Key stakeholders need to be aware and part of the evaluation of any cloud service provider, and should demand transparency in certain aspects. While these suggestions don’t require a detailed understanding of the technology, they do require some technical literacy to ensure that the proper questions are being asked of the cloud provider—ones that balance privacy, security, and legal requirements with functional needs. These include:

Privileged user access. This includes both cloud provider staff access to information owned by the researcher, and the methods available to authenticate, manage, and track anyone who might have access or might gain access to the sensitive information and applications.

Data segregation. Data in the cloud is typically not segregated in a multi-tenant environment. Know whether your data will be stored on dedicated hardware and, if not, what protective measures the cloud provider takes to ensure that your data will not be compromised in that shared environment.

Investigative support, such as breach investigation and forensics. Get terms for visibility and incident response reports up front and in writing. Will the provider routinely provide the correct level of logs if requested by a customer?

Liability and indemnification. Will the cloud provider stand behind their security and privacy assertions and defend the researcher should a breach occur? If dealing with electronic protected health information (ePHI) subject to HIPAA rules, make sure that the cloud provider will sign a business associate agreement (BAA) also compliant with HIPAA rules.

IMPACT OF DATA SHARING

Open data sharing avoids the duplication of research effort and facilitates the work of researchers who are able to build on and advance the findings of others. Properly de-identified health data is an invaluable tool for scientific and health research advances. The National Institutes of Health typically require researchers to make data available to other investigators via an NIH-designated database or approved alternative.
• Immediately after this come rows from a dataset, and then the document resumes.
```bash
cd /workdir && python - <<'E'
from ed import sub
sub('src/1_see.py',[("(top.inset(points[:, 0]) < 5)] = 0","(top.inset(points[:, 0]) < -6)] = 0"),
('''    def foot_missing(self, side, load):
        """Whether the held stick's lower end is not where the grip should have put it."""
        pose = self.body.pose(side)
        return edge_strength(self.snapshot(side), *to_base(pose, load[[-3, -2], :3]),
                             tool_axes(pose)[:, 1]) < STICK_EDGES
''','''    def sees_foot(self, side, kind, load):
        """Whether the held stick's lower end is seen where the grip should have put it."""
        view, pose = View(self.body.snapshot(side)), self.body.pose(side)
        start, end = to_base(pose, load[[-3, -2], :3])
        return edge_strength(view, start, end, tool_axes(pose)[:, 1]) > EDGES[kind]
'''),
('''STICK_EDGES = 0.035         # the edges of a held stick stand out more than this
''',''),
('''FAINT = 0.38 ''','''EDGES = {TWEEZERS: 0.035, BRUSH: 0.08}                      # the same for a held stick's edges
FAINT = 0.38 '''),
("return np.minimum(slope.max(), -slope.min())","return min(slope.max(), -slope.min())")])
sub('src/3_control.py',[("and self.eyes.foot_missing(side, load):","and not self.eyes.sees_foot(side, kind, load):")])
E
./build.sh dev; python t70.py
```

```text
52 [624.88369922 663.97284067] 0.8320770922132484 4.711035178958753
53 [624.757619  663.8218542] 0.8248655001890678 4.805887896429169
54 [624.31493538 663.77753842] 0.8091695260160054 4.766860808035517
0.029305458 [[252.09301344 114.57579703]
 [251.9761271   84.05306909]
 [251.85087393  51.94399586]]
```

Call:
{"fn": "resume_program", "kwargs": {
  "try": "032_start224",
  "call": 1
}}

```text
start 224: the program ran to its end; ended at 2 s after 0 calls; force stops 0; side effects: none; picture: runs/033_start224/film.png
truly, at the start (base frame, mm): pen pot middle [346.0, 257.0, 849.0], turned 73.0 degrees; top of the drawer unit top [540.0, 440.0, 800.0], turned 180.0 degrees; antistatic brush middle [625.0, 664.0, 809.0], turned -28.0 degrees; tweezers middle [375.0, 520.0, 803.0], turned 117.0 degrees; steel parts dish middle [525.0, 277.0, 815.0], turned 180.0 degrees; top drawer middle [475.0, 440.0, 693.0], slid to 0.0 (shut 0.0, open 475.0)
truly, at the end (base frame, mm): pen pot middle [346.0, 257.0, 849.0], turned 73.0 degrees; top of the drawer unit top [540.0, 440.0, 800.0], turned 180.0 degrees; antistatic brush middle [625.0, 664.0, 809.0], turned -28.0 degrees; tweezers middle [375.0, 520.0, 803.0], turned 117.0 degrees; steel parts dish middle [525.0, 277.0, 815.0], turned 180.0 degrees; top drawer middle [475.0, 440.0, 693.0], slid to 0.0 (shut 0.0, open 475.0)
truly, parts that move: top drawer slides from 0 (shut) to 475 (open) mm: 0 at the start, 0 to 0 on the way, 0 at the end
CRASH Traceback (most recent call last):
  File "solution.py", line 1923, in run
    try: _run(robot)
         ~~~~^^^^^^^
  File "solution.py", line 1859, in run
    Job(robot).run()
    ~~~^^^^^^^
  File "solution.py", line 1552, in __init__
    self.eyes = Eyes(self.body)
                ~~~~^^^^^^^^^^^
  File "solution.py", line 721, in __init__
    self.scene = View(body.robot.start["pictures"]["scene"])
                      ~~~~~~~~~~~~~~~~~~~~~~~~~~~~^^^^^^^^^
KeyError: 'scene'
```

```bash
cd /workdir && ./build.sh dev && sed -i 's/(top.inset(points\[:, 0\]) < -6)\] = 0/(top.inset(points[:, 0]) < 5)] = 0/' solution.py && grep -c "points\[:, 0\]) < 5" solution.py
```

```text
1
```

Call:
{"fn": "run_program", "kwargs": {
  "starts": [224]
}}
No one can depend on the traditional cyber walls and moats in the new paradigm of loosely connected computing and data devices. What is needed is more aggressive self-assessment, with the understanding that “offense can inform defense.” Just as the move toward patient-generated data is transforming care, the growth in personally generated identity is transforming health-related information security. Proactive self-assessment and self-security are needed to allow identification and remediation at the individual level.